Further to all of this, far too much attention was given to a ginger moggy. This appeared superfluous and just acted as another distraction to what little story there was (+ I'm not a moggy lover anyway). Later in the film, when we hear the cat's name, he becomes an analogy for what has been happening to the central character. If this was the sole purpose to the cat, it was a lot of effort and screen time to go to, to enable a fairly trite point.
There was very little humour in the film, this is one of the elements the Coen's tend to do better, so another let down. The character played by John Goodman also appeared unnecessary, except to be seen as a further endurance for the central character.

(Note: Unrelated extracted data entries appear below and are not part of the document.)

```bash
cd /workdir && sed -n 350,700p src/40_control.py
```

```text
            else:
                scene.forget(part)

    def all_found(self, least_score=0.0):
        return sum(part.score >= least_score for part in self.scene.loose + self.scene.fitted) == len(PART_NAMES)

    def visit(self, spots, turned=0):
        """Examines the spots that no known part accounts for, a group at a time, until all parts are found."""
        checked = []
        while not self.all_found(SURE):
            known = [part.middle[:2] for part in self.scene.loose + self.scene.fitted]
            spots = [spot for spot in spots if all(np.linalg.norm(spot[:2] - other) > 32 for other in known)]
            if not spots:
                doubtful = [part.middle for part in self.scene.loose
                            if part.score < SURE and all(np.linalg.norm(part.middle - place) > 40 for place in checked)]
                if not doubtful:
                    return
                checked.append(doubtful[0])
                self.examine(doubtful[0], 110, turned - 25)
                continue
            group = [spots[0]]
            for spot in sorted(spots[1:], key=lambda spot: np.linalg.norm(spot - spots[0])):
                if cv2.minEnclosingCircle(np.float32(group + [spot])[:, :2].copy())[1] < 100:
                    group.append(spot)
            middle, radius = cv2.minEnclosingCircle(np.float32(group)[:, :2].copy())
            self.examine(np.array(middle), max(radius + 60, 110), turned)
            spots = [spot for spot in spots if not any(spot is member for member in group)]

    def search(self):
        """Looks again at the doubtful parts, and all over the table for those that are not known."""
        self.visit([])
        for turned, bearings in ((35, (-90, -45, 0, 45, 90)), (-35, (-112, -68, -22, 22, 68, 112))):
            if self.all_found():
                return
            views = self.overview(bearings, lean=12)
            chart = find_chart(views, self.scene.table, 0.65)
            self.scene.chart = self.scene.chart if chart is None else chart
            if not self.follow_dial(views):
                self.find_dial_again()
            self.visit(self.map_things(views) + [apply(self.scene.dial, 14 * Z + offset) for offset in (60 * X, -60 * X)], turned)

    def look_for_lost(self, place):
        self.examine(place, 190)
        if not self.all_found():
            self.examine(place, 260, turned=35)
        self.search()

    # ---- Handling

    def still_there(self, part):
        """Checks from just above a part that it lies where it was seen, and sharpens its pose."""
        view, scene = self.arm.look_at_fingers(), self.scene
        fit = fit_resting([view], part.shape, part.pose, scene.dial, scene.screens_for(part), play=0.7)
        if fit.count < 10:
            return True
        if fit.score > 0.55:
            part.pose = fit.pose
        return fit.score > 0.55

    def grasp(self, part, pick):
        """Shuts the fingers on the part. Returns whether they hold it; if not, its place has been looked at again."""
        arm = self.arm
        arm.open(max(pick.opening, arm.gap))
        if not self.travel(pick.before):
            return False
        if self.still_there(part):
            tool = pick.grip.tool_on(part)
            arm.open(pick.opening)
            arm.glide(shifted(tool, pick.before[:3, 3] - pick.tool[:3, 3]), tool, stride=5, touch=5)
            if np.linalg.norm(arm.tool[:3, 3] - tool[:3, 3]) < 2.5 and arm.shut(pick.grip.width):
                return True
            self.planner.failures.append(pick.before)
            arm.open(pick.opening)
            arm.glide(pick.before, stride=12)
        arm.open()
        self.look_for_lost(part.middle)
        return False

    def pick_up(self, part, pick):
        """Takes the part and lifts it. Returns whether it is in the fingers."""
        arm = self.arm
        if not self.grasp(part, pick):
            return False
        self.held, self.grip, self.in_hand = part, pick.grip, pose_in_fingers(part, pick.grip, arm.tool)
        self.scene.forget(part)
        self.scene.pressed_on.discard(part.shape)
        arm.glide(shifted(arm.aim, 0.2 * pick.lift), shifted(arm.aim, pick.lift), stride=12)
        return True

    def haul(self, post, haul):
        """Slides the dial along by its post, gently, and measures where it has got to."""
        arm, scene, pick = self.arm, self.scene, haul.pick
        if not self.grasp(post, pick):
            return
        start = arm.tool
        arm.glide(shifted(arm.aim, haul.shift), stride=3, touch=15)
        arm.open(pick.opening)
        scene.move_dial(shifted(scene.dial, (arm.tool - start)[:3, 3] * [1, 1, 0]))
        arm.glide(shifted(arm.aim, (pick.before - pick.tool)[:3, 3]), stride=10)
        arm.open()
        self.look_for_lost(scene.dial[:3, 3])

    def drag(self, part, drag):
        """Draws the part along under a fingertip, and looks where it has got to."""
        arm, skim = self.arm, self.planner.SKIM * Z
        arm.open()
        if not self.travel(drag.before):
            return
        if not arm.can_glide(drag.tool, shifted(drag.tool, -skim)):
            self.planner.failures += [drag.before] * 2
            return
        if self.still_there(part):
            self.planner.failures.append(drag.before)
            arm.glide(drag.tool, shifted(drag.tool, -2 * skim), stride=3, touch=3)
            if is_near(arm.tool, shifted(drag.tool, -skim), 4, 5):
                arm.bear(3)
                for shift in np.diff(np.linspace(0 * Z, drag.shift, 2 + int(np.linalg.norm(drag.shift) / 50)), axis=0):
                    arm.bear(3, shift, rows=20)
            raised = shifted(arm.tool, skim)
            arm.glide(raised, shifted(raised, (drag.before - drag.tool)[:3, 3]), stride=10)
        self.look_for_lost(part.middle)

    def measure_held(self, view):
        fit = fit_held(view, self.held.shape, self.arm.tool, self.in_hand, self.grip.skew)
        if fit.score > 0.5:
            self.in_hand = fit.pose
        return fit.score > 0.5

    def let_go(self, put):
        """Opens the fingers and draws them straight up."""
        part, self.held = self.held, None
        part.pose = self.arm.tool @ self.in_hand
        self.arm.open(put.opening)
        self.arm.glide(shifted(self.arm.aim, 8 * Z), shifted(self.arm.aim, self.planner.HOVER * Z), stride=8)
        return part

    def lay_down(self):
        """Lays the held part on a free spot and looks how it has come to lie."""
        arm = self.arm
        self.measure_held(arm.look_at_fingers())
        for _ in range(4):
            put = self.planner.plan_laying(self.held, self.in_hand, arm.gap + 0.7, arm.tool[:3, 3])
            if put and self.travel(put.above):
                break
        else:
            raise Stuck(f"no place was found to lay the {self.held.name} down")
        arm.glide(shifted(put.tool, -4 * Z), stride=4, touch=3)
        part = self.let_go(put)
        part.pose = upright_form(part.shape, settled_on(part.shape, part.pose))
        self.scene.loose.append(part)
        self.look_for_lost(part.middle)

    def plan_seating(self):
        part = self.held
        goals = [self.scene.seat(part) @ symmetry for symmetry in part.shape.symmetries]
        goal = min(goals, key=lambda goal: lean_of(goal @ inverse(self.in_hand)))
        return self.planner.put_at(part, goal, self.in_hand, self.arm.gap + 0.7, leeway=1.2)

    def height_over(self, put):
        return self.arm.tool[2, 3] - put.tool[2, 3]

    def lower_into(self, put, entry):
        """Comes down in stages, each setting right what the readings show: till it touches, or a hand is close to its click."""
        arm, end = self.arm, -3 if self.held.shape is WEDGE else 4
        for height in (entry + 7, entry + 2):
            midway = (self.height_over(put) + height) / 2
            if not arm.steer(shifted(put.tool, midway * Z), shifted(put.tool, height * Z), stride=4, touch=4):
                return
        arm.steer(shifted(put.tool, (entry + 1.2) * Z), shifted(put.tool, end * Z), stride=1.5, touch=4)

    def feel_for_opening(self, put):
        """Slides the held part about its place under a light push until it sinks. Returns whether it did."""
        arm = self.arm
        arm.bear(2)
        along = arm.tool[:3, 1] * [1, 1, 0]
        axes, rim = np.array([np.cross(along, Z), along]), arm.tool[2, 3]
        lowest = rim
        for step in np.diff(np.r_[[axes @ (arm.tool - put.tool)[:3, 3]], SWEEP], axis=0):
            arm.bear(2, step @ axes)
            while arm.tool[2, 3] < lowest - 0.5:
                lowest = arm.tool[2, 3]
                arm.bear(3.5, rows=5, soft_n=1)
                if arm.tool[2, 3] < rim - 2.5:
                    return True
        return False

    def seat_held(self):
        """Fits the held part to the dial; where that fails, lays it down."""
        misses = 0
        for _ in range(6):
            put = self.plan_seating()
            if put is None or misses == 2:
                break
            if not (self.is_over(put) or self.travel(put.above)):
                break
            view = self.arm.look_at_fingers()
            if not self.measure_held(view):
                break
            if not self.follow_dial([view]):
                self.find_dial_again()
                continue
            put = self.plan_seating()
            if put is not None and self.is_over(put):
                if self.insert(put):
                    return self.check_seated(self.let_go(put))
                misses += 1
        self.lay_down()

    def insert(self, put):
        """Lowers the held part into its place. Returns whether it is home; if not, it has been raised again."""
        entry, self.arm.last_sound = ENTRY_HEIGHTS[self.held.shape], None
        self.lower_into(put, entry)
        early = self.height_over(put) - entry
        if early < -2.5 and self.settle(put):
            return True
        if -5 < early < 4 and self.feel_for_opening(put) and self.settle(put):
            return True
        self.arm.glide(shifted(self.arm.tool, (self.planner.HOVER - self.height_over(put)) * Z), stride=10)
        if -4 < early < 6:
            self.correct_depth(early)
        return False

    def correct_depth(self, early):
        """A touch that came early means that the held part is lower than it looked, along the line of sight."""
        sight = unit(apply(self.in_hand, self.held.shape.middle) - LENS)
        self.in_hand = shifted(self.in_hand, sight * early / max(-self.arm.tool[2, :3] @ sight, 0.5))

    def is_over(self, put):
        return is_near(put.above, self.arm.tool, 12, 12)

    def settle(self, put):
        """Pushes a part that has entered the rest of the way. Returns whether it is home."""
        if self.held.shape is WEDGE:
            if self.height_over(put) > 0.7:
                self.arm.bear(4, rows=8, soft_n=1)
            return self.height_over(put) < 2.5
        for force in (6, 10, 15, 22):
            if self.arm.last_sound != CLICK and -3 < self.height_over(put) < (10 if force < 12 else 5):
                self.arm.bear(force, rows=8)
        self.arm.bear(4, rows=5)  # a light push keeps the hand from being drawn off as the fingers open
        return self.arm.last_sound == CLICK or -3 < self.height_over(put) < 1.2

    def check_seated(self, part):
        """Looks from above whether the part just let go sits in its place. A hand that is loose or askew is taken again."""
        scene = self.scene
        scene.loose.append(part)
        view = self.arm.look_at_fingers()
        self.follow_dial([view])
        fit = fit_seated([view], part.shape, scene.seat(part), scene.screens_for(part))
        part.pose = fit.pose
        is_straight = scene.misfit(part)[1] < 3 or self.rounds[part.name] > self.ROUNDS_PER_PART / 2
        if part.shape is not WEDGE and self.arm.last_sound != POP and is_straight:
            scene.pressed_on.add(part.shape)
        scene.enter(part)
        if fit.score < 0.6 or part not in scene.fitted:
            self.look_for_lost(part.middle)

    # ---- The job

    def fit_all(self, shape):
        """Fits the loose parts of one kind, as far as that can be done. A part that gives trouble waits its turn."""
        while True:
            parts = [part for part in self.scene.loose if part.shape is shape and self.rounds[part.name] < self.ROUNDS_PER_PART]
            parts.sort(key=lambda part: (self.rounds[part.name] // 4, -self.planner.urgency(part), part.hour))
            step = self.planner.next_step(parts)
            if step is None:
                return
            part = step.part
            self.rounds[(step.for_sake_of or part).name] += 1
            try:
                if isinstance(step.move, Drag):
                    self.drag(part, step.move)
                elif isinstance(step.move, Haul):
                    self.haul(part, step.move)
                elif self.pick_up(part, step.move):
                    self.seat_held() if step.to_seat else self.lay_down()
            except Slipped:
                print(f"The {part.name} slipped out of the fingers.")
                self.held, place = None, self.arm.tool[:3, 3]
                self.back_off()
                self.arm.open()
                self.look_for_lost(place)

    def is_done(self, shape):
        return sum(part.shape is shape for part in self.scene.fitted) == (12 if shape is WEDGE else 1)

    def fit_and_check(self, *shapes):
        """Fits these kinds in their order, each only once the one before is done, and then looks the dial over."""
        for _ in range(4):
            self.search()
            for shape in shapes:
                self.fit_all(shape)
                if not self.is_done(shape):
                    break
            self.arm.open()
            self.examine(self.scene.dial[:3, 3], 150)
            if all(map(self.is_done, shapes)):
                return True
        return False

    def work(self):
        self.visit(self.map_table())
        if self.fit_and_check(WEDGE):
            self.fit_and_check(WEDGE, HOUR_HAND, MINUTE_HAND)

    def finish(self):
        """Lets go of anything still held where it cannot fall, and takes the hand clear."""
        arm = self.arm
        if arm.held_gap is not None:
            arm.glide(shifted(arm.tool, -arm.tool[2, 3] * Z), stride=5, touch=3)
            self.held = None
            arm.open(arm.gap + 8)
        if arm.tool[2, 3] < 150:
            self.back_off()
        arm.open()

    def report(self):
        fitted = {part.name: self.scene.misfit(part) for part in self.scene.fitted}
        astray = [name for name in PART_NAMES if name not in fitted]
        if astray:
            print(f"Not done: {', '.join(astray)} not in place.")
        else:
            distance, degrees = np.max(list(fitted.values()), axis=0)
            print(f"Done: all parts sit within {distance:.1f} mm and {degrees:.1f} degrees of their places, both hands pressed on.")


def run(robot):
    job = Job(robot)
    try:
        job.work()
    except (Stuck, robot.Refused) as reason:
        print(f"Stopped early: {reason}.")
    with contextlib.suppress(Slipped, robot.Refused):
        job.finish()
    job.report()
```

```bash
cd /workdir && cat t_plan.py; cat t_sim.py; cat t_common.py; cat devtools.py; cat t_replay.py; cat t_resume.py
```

The characters did thankfully become more interesting in the 2nd half of the film and with this they were also a lot less annoying. There was also too little use of Carey Mulligan & Justin Timberlake, who were both two of the better elements to the film.
The ending and the beginning of the film are almost identical and includes the central character having an altercation with the same other character, with the same dialogue, though the incidents are clearly not the same. They have not shown the ending and then looped back to see how he got to that. They are showing that the character is a bum who's life is going in circles who experiences the same problems over and over. I felt this was overly simplistic from what they had shown of the character. He is both a bum and not a bum at the same time; his life is certainly too complicated for him to be considered a flat-out-bum. Even if this is the 'point', so what? Is that all they can use this rich cultural period for, to show that a 'bum's' life goes in circles. Even if this is the point, I feel it could have been made a lot better than it was.
I feel the film had interesting elements, though it felt deeply flawed and uncohesive. It was not as bad as 'The Wolf Of Wall Street', though it would have to be going some to manage that. Though I could not recommend it. - I should listen to my reservations more.
Rating: 03/10.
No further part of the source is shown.